En aquel momento, todo se había quedado inmóvil. Aunque había tenido una premonición, no sabía quién podía estar allí arriba. Podía ser un cazador que había traspasado los límites del Rocking D, o un observador de pájaros cuyos prismáticos habían brillado al sol. O podía ser el acosador de Paula. Él debía poner a salvo a las perras y después alertar a Sebastian. Si volvían allí con un par de caballos, podrían echar un vistazo por la zona.
Volvió a la casa, mirando de cuando en cuando hacia atrás para ver si notaba algo más en la ladera de la colina. Nada. Si no hubiera sido por la reacción de las perras cuando habían percibido el olor extraño, él se estaría preguntando si no se lo habría imaginado todo.
Entonces, oyó el ruido del motor de un coche que se acercaba por el camino y antes de llegar a la carretera de la casa, Augusto apareció en su todo terreno negro.
Bajó del coche y se acercó sonriendo a Pedro.
—¿Has salido a dar un paseo matutino, vaquero? ¿Se te ha olvidado montar a caballo o qué? —su sonrisa se desvaneció al ver a Pedro de cerca—. ¿Hay algún problema? ¿Le ocurre algo a Olivia?
—La niña está bien, pero yo tengo que llevar a las perras a casa y avisar a Sebastian. Creo que he visto a ese tipo en aquella colina. Si subimos a caballo, es posible que tengamos suerte.
—¿Sabe él que lo has visto?
—No lo sé con certeza. Quizá. Pero debemos intentarlo.
—Por supuesto. Tú avisa a Sebastian y yo ensillaré los caballos —dijo. Subió a su todoterreno y enfiló hacia el establo.
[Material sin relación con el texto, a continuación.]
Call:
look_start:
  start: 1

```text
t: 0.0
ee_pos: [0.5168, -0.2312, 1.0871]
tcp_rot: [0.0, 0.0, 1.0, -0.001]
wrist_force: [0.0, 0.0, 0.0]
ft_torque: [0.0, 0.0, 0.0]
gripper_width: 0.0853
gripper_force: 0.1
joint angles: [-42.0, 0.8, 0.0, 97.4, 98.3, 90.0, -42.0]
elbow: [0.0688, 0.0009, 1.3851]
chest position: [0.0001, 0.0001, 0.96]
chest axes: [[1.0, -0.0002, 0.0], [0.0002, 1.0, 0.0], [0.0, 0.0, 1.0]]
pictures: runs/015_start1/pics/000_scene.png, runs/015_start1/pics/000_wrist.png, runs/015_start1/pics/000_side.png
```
CAPITULO 27 (CUARTA HISTORIA)
Paula no quería dormir. Sólo quería mirar a Olivia y escuchar su respiración.
Estaba en la cama, pensando cómo iba a acercarse a la niña cuando se despertara. Era evidente que debía tomarse las cosas con calma hasta que la niña volviera a acostumbrarse a ella. El hecho de saber que Olivia había convivido con tres familias le daba confianza en que su hija no sería tan inflexible como hubiera sido si hubiera vivido únicamente con Sebastian y Maria en el Rocking D. De todos modos, Paula no se engañaba pensando que la transición sería fácil.
Por el momento, sin embargo, se conformaba con estar en la misma habitación que su hija.
Pedro no se había quedado muy satisfecho con la idea de dormir en otro lugar, pero ella sabía que dormir en la misma cama que él sobrecargaría los circuitos.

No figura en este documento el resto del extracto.